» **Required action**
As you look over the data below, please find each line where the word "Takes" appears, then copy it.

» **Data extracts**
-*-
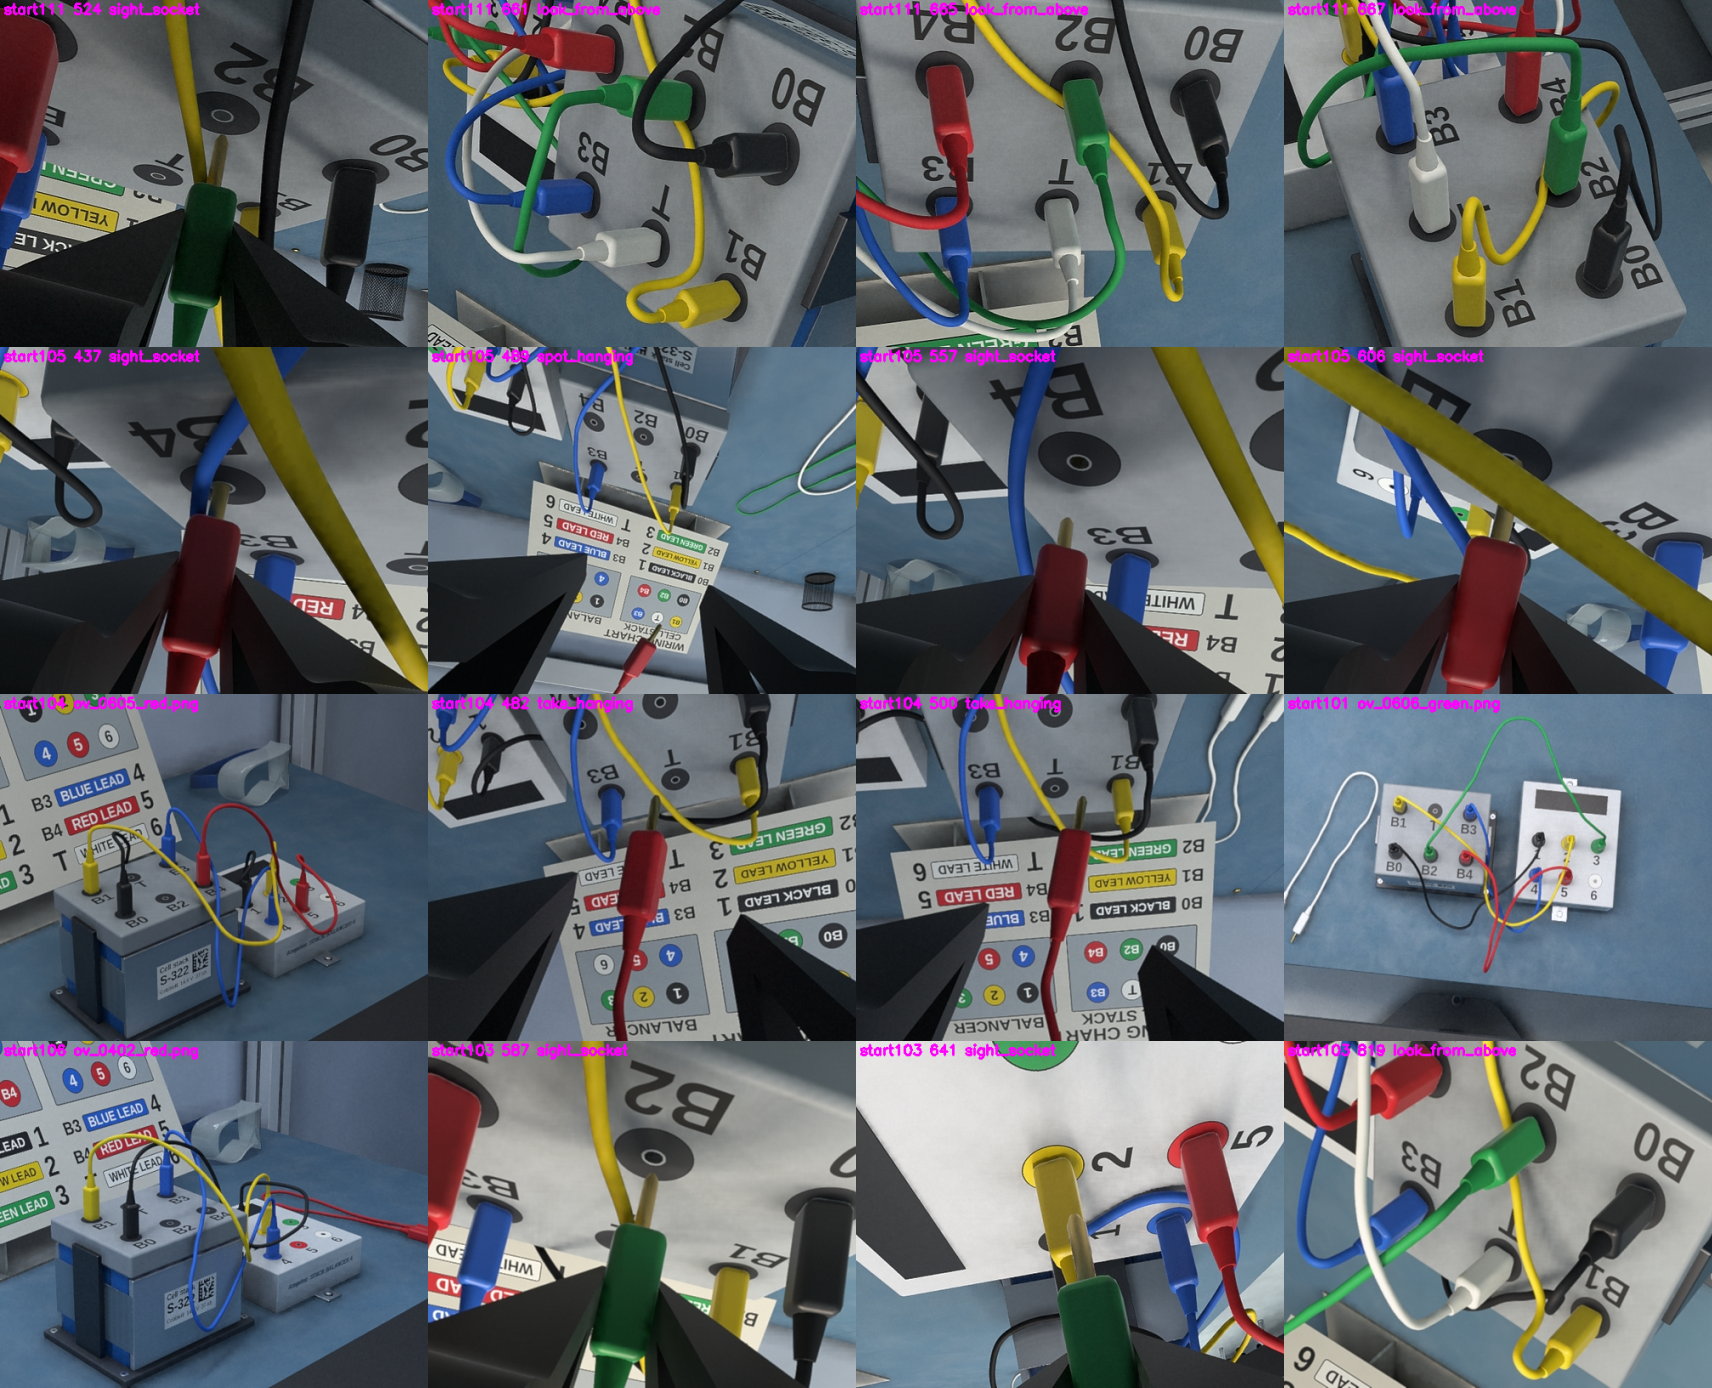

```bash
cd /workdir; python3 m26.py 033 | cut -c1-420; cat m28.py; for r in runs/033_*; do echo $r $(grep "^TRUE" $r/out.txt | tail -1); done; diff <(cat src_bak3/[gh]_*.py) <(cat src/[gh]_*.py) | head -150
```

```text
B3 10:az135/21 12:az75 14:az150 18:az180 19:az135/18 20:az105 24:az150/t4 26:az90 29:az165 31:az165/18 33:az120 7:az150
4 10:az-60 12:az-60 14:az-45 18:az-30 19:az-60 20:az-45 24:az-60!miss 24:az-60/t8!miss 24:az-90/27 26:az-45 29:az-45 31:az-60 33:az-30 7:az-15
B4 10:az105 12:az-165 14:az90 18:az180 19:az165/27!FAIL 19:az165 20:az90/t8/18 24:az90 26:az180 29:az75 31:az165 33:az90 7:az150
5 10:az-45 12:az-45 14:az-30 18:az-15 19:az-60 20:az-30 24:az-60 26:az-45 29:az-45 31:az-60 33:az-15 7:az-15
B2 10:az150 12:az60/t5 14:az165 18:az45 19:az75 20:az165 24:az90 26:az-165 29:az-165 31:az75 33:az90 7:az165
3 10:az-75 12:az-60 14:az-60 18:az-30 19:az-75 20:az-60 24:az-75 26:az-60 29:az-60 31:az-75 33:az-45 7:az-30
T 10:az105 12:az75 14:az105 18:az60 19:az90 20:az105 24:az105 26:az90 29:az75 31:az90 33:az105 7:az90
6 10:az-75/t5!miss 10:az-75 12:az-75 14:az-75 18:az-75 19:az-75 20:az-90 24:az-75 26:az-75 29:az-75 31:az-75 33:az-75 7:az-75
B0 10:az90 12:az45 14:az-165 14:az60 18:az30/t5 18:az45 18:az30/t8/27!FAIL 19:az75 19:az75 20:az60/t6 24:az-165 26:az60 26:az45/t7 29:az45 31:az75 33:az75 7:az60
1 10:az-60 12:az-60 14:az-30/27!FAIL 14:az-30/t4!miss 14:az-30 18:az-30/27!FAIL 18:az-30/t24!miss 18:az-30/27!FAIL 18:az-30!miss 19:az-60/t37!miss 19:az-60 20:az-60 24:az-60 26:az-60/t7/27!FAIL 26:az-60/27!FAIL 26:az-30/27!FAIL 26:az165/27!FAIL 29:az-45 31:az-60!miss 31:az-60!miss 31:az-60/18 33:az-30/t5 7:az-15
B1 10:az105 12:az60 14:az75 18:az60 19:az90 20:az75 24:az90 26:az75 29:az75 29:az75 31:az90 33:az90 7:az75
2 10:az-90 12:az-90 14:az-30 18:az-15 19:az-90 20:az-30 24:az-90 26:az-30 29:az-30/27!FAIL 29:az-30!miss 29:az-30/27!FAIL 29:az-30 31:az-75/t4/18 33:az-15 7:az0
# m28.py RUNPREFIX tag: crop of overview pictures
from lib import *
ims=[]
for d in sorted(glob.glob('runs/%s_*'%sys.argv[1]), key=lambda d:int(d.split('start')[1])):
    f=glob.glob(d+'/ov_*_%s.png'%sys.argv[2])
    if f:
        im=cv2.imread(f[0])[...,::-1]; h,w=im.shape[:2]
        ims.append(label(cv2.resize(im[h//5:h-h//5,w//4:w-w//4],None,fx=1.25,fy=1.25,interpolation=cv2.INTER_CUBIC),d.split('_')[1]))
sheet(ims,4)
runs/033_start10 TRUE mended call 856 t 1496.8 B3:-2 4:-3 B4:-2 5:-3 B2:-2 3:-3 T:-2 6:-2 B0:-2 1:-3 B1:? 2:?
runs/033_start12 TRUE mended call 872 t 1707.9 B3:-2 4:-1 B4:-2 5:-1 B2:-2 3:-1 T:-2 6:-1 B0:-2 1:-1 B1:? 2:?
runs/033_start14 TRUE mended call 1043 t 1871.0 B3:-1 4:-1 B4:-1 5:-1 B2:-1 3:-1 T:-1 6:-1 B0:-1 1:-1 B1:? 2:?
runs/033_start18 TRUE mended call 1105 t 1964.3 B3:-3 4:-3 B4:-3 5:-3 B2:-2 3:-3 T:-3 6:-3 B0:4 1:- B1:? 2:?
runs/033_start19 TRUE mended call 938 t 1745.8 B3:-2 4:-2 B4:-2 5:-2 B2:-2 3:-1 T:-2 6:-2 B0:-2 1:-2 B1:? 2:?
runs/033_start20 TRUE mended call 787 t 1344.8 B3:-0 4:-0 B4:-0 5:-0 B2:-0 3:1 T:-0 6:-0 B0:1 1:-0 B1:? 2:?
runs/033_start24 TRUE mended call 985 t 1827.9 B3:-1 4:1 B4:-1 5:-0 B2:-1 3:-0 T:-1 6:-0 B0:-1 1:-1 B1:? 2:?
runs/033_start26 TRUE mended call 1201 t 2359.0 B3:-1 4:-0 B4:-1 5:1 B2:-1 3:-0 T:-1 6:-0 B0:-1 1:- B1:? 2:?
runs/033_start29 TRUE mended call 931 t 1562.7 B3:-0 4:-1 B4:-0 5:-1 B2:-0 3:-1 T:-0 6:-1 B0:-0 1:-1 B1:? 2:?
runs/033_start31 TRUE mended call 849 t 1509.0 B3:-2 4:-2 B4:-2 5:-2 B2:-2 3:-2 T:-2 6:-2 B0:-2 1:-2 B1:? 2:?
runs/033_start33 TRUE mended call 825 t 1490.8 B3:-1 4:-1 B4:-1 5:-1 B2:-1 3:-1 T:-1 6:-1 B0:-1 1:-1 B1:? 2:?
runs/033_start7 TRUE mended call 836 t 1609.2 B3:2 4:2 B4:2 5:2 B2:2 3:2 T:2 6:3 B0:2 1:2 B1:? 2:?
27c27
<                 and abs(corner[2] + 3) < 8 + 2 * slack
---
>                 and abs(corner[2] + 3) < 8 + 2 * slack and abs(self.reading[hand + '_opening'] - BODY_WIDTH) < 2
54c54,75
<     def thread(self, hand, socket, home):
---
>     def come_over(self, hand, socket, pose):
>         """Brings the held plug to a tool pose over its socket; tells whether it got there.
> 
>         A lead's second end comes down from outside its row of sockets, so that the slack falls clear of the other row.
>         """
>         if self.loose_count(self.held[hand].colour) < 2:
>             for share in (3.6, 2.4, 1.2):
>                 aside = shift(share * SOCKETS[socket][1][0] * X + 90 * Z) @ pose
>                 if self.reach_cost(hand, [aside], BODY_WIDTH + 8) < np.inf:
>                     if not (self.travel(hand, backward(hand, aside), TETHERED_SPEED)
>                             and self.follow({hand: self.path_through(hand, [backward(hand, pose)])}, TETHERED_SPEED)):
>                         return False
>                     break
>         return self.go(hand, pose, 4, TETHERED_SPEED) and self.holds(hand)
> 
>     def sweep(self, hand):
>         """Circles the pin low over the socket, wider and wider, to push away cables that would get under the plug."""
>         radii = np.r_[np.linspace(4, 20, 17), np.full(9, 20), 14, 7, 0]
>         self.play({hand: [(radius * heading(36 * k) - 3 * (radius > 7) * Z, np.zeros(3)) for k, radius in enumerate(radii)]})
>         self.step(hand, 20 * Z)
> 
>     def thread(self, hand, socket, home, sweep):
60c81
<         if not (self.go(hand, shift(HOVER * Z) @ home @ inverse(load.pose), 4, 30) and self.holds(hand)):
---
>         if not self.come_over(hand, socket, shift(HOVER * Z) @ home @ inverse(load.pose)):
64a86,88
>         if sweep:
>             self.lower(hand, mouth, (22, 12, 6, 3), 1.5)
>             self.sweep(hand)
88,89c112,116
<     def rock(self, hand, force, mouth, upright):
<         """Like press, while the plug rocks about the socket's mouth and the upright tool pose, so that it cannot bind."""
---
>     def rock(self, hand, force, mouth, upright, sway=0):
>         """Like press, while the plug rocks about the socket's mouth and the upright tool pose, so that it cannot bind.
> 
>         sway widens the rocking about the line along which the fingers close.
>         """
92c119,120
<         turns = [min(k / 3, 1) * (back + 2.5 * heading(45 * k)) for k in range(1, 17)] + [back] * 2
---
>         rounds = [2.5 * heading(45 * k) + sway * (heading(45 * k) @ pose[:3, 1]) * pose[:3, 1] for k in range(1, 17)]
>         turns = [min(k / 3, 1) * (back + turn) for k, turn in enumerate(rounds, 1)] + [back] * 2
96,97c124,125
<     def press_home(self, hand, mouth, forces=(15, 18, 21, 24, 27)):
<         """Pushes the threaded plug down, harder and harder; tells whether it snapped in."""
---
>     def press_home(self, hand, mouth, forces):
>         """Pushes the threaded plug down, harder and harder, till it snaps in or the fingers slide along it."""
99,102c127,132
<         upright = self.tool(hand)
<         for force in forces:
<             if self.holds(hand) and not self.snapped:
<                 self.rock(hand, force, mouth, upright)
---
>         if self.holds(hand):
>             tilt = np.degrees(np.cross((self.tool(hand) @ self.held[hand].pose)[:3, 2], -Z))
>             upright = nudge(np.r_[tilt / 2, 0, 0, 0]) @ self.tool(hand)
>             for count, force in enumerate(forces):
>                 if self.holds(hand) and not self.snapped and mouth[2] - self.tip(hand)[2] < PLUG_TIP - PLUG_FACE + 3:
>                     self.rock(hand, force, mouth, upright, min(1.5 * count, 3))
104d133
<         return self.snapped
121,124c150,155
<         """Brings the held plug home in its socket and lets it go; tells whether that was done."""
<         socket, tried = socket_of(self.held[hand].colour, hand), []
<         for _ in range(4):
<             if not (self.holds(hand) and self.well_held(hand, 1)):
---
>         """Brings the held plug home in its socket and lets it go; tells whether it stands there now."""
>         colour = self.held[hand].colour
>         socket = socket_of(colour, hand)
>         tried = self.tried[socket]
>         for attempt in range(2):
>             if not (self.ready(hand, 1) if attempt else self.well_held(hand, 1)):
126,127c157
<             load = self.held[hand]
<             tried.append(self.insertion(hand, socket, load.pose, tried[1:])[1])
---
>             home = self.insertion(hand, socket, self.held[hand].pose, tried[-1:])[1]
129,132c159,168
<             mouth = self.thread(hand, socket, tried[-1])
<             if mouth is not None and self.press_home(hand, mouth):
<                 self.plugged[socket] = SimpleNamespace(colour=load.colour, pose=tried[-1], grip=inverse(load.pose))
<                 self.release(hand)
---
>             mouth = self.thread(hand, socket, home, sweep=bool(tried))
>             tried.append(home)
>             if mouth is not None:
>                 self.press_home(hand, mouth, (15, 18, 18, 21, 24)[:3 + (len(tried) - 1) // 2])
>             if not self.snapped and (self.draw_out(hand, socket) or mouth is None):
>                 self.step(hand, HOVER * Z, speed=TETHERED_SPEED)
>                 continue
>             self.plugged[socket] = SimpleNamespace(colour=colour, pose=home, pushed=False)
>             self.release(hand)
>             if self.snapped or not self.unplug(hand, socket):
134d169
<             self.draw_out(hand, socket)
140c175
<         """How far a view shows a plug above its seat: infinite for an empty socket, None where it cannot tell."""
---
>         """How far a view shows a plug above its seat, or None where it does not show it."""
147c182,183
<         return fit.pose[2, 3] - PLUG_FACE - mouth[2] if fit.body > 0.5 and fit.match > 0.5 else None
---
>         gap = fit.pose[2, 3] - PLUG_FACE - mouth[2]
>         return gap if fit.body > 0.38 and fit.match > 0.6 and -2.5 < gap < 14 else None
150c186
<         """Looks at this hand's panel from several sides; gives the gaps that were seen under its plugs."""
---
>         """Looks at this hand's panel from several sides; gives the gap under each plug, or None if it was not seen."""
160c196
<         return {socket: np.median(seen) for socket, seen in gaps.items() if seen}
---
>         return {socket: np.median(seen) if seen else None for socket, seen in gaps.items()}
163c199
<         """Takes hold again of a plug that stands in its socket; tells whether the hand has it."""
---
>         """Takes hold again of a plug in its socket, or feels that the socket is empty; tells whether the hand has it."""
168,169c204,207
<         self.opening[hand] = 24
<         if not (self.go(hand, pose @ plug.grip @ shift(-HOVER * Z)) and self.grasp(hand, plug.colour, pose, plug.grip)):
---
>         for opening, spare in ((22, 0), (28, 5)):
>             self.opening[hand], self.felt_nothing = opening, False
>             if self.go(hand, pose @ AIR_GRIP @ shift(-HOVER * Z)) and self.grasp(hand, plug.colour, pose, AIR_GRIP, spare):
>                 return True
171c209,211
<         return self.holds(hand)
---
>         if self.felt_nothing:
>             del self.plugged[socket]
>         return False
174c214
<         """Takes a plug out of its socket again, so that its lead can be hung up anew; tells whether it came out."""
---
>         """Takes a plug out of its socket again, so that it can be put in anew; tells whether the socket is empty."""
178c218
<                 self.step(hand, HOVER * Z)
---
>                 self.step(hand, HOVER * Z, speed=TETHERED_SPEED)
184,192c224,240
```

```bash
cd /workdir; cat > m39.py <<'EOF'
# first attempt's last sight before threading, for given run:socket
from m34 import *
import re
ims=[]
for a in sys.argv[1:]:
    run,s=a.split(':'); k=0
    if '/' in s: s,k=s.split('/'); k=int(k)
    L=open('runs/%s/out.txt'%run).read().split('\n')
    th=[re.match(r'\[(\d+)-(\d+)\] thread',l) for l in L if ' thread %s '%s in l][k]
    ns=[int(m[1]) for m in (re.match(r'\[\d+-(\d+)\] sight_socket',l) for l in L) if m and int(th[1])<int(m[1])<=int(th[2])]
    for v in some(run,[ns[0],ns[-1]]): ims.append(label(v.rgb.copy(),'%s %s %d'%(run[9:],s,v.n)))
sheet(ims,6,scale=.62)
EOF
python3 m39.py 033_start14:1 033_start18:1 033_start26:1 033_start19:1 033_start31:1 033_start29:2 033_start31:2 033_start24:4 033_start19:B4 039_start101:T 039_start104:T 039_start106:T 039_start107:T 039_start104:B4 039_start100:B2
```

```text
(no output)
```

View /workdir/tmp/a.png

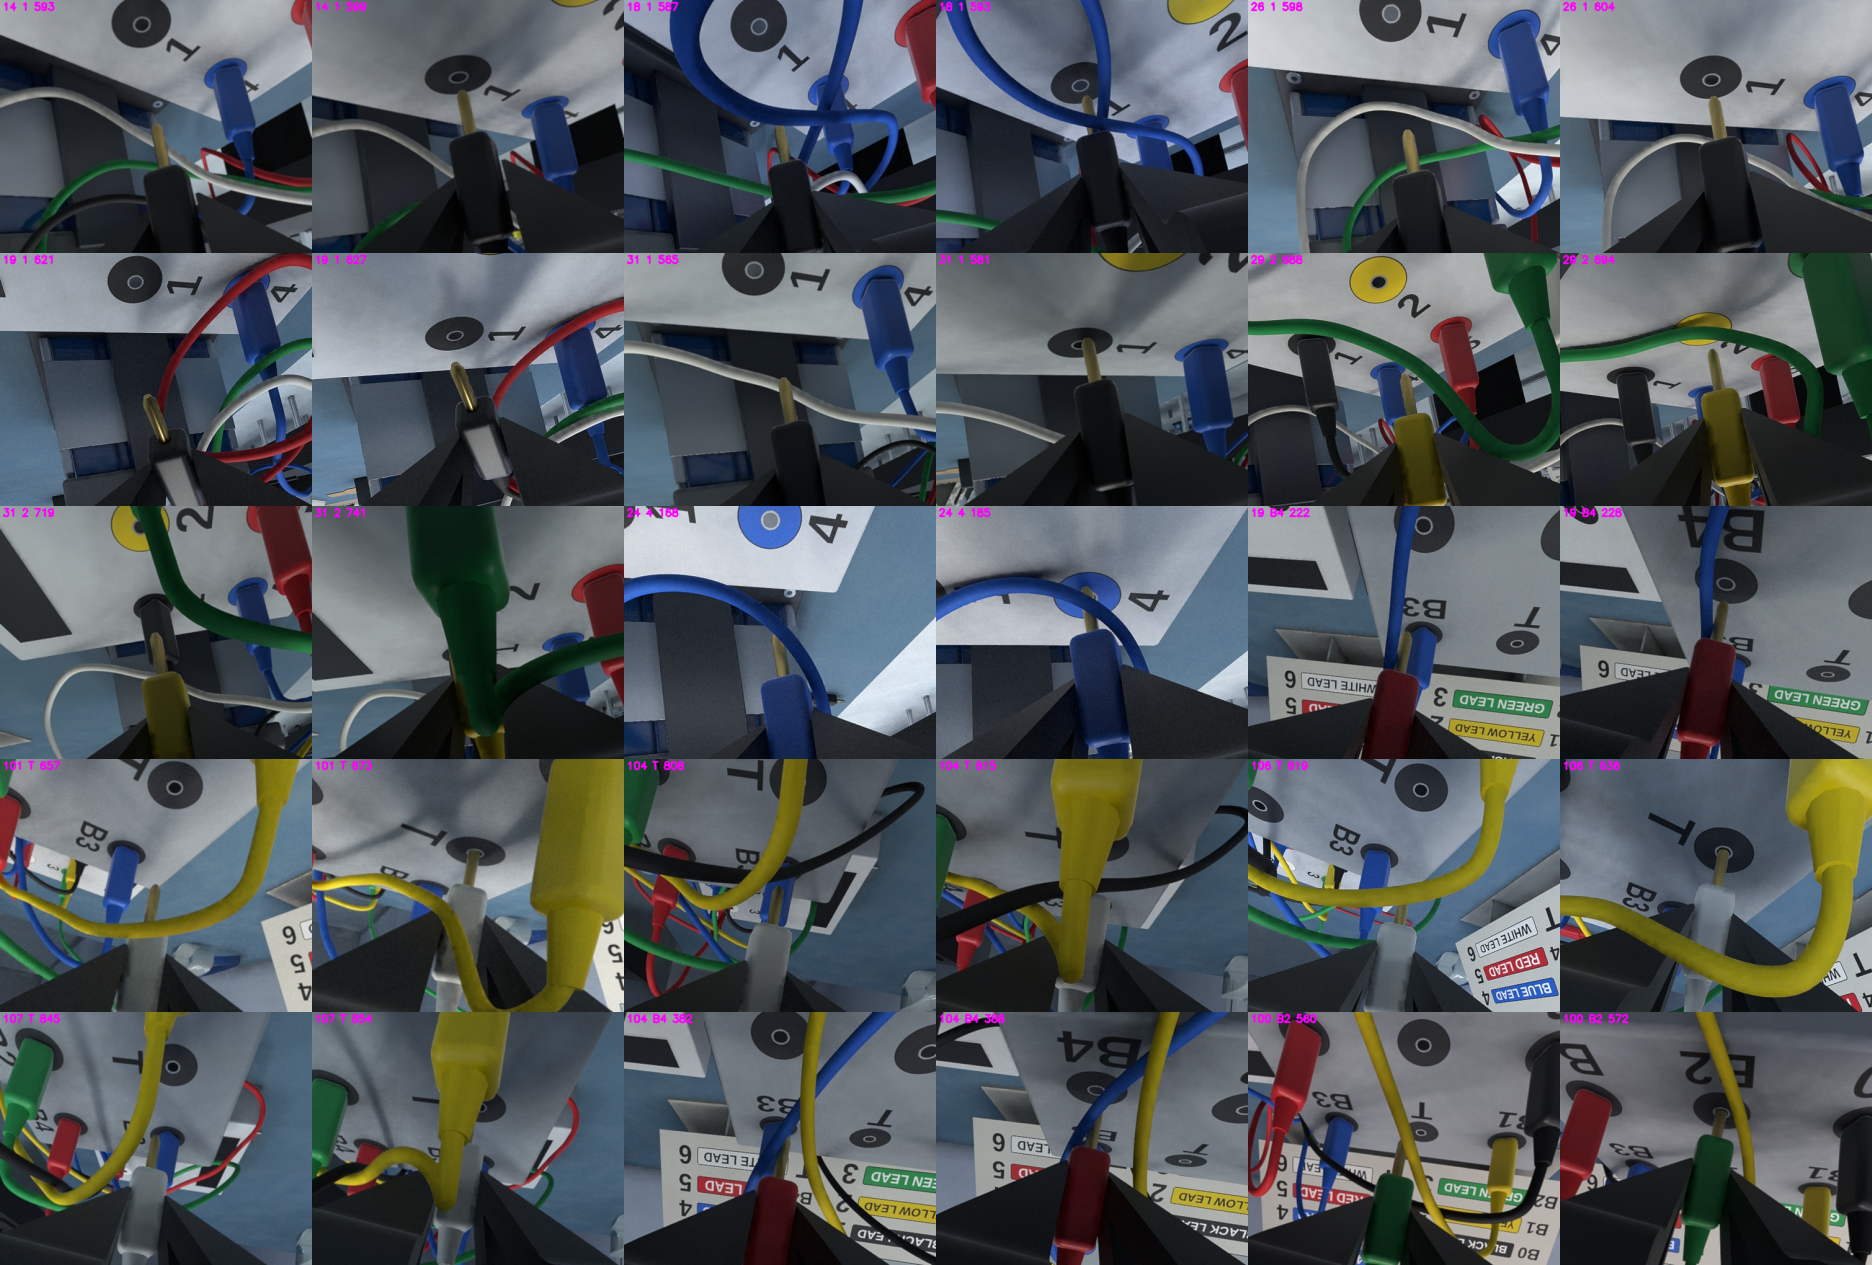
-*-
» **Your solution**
<         """Takes hold again of a plug that stands in its socket; tells whether the hand has it."""
>         """Takes hold again of a plug in its socket, or feels that the socket is empty; tells whether the hand has it."""
<         """Takes a plug out of its socket again, so that its lead can be hung up anew; tells whether it came out."""
>         """Takes a plug out of its socket again, so that it can be put in anew; tells whether the socket is empty."""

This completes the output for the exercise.